When I leave your house it will be in the same or better shape than when I arrived.

JLeslie's avatar

If they are staying a week or less I don’t have any expectations for them to clean or cook or pay for anything. I would assume we would spend most of our time together, unless they also have other friends and family to visit or if I am working, then we would plan when we will have time together. I don’t mind friends using my place as a home base while they are in town as long as we get to spend some time together. If they offer to pay for a dinner, or gas, I would accept their kind offer, but I would not let them constantly pay for everything, especially not spend a lot of money on me.

If they are staying two weeks or more, then I would feel less of a need to entertain them, and hope they are able to be fairly independent while still getting the chance to enjoy their company.

I’ve never had a guest leave big messes or seem ungrateful. I have never felt taken advantage of by a guest. The only bad experience I have had was one friend who was trying to recover from alcoholism got drunk and it was a really bad night. My parents are a little messy, but overall are very generous when they stay with me and I want to be with them, so it isn’t a major deal. If they were staying with me for a long time it might get difficult through.

I want all my guests to feel at home to use the kitchen, laundry, make themselves comfortable. If I cook for them I have zero expectations of them helping me clean up or helping me cook.

The only pet peeve I have is when guests strip the bed or put wet towels in the laundry when they are done.

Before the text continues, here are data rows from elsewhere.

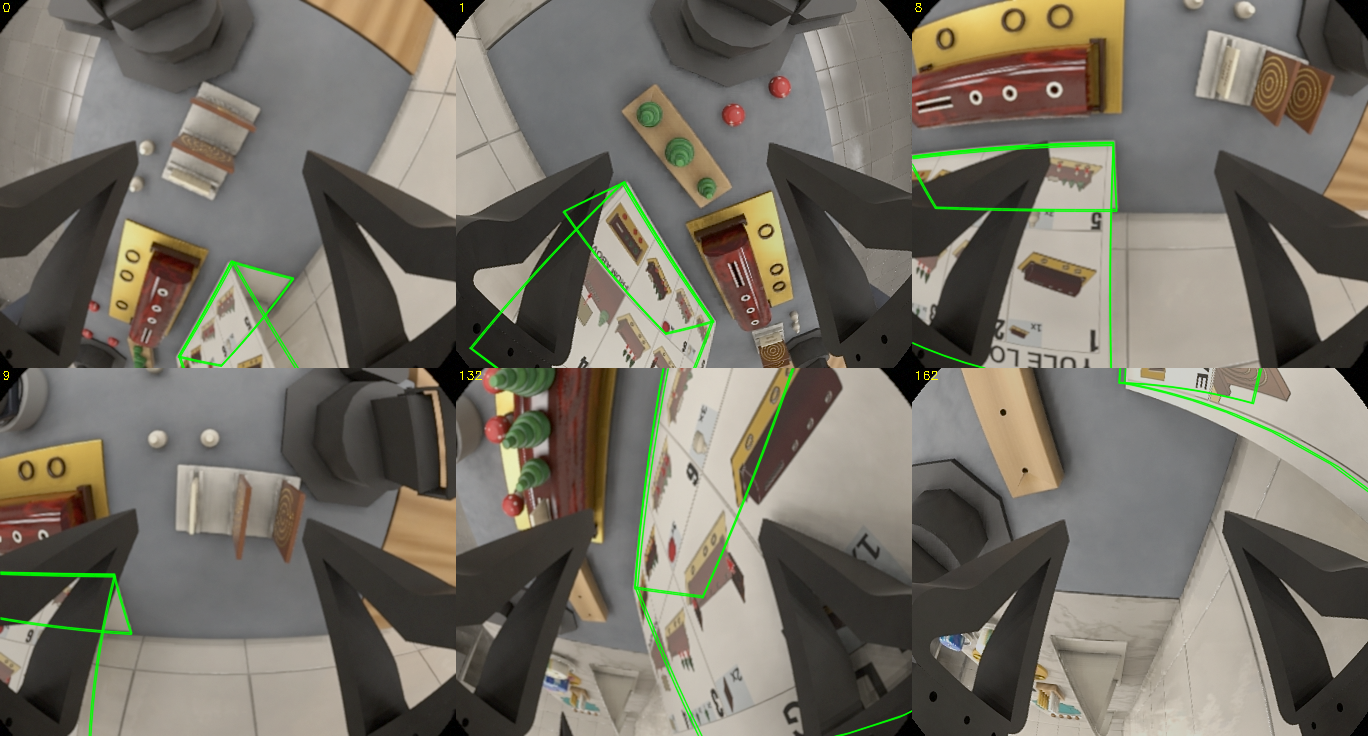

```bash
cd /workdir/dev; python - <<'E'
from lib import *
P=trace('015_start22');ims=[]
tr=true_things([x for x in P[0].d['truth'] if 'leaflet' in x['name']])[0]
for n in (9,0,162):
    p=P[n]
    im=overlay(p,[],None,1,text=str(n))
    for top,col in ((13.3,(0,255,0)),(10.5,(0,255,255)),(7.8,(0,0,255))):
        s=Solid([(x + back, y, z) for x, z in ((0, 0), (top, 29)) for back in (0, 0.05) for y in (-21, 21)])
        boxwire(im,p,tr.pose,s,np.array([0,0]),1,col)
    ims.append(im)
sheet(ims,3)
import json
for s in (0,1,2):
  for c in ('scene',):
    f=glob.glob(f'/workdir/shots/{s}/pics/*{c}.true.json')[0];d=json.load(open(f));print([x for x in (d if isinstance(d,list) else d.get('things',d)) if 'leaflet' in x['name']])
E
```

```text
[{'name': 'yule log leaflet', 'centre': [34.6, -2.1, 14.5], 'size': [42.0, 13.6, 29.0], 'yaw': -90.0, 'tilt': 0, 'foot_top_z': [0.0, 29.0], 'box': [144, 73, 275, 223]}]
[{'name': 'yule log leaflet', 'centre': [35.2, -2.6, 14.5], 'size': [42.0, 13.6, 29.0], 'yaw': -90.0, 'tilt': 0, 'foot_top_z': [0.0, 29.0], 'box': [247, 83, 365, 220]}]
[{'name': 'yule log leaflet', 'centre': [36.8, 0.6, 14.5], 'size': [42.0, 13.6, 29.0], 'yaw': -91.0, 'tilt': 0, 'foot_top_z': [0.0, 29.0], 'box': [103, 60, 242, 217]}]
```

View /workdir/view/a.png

I don’t want to have to do laundry as soon as they leave, because of what they left behind. If the towels are left hanging so they can dry and the bed is halfway made, I can wait a day or two at my convenience.

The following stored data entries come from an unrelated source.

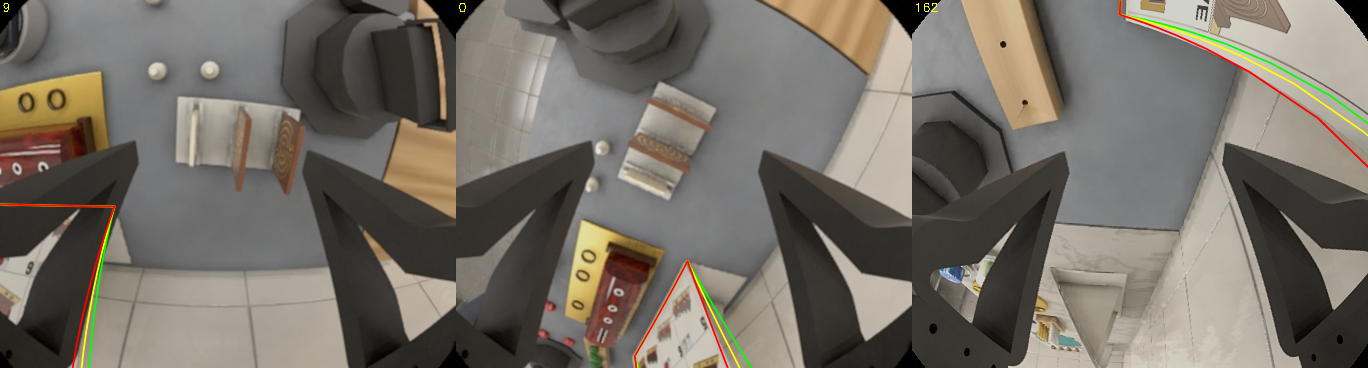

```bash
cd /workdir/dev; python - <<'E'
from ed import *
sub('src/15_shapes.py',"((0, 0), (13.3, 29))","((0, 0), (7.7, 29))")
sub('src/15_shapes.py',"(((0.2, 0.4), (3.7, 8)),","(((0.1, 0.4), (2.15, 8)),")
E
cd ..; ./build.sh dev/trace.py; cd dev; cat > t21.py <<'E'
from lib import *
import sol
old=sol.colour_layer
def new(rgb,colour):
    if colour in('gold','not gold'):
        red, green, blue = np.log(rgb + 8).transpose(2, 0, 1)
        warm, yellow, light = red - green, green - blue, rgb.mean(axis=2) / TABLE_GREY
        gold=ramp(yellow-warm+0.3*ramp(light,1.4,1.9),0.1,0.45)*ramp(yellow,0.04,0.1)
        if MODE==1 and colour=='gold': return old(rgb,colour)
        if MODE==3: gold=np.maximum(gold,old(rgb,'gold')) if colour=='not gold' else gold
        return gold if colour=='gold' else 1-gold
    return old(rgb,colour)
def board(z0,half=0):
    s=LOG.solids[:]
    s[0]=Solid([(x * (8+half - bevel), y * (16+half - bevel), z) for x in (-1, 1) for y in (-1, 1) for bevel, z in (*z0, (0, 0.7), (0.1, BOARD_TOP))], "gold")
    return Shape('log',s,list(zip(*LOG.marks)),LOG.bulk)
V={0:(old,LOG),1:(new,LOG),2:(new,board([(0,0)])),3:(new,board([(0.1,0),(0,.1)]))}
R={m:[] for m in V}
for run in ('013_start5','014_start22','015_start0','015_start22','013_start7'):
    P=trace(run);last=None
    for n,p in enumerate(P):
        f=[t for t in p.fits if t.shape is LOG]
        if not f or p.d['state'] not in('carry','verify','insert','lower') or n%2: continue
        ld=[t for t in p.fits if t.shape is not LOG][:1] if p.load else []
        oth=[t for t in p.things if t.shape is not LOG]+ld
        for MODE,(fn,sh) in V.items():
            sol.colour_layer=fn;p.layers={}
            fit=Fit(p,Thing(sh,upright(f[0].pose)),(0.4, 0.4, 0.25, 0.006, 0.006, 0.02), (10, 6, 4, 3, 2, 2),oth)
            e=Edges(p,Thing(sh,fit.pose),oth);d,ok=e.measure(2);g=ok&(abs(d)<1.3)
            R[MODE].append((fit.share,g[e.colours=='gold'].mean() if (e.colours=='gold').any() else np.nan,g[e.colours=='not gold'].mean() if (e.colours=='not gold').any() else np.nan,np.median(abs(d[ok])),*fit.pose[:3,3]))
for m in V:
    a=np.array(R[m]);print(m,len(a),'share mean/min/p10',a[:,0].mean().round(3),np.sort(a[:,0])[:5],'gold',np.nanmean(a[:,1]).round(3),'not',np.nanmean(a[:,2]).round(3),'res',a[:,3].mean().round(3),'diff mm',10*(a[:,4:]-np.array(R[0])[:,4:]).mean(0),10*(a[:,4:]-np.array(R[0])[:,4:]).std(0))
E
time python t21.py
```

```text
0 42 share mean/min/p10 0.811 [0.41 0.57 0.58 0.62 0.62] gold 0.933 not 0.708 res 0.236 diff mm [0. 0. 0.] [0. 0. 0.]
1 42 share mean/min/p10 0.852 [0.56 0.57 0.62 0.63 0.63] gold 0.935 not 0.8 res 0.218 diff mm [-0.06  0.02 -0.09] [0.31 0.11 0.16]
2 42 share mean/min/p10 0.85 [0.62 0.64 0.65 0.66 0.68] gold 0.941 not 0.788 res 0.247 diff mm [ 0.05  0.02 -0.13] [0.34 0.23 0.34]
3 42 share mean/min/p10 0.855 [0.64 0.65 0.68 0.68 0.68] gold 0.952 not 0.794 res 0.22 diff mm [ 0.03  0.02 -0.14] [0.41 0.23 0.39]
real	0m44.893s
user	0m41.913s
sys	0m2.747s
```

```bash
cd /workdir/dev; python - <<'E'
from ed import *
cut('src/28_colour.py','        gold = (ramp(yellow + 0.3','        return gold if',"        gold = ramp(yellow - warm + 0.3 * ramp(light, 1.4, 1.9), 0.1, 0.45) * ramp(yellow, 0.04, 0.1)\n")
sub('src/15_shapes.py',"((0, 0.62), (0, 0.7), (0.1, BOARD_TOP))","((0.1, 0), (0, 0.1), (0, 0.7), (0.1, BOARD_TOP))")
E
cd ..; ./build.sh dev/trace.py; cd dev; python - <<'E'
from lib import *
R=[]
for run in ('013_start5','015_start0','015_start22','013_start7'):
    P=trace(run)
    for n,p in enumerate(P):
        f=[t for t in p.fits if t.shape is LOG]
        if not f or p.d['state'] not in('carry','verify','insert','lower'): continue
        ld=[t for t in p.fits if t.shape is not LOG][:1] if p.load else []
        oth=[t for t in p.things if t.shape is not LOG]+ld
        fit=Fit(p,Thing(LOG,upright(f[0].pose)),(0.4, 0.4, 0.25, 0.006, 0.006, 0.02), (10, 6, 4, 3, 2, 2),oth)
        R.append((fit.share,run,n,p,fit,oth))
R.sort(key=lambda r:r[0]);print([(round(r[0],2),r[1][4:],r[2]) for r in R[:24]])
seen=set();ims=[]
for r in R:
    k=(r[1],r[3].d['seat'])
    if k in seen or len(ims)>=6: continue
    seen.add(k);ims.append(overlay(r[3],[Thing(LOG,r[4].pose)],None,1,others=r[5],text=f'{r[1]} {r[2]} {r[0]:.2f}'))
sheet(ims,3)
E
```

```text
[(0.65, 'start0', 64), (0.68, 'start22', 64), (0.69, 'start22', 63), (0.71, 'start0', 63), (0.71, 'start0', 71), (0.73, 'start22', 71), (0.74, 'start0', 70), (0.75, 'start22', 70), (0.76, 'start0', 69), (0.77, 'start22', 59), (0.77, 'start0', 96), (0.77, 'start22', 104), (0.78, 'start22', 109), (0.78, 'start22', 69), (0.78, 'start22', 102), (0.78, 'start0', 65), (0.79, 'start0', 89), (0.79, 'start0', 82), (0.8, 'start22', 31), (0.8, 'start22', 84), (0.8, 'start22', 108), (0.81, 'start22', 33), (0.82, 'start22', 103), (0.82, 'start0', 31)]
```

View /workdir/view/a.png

We almost never had people stay with us growing up. If someone did stay my parents would never expect them to pay for anything, especially if the stay was a week or less. They, like me, if we are staying with someone at someone else’s house for more than a few days would offer to pick up a check at a restaurant or something probably out of appreciationg for opening their home to us.

If I knew someone was very tight on money I would not want them to pay any money to feed me if I stayed with them.

My husband and I are similar. We have never even discussed anything about people staying with us or when we stay with others it just always was pretty much in sync. The one exception is my husband feels less obligation to soend time with our guests. He will be aloof sometimes and go about his normal routine like they are almost not there. That sometimes bothers me, and I know it sometimes feels unwelcoming to our guests.

I guess I don’t have many set rules, it varies a little from one guest to another. I do provide them with shampoo, hair dryer, robe, towels, throw away shaver and even a toothbrush and toothpast in case they forgot one all set up in their bathroom. I didn’t learn that from my parents, I learned that from other people who have done it for me. I do ask them what food I can have on hand for them, especially breakfast food, which I did learn from my mom.